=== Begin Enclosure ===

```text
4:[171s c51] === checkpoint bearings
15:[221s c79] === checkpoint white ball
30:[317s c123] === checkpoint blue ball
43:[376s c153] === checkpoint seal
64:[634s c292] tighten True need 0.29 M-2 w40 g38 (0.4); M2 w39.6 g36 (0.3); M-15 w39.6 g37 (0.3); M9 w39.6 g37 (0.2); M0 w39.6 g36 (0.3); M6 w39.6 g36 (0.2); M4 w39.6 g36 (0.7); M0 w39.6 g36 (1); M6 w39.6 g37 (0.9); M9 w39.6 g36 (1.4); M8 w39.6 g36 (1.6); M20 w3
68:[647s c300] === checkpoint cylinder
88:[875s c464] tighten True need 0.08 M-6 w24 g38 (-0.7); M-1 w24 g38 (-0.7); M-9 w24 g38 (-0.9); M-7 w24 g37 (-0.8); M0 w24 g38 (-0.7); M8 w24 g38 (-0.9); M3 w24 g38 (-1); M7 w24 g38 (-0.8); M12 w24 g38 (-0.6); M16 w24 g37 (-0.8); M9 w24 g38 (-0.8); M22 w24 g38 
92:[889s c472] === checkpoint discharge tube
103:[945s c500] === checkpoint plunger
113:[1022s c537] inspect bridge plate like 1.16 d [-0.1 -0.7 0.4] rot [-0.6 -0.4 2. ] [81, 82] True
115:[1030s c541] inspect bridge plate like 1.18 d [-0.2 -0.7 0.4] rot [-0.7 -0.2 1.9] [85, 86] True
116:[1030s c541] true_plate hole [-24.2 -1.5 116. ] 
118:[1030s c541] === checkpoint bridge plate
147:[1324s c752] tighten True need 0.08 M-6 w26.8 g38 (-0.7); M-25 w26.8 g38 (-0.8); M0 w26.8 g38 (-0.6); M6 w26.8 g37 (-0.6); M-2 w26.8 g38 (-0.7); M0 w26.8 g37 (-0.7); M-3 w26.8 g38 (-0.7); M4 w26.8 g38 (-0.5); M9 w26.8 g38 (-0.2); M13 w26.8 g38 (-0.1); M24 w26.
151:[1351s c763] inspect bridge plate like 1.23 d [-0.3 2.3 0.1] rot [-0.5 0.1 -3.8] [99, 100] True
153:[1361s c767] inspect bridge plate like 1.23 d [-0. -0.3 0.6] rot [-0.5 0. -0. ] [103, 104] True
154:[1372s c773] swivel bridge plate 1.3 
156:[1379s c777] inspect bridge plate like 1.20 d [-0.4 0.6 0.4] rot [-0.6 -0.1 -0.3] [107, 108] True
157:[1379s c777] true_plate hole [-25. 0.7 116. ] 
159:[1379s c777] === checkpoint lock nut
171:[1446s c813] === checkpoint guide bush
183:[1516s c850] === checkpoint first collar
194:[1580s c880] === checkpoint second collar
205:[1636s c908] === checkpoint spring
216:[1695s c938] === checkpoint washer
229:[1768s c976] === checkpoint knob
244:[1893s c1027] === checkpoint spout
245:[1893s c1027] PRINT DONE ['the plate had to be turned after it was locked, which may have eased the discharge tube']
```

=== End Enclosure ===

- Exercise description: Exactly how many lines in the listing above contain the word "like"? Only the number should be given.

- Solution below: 5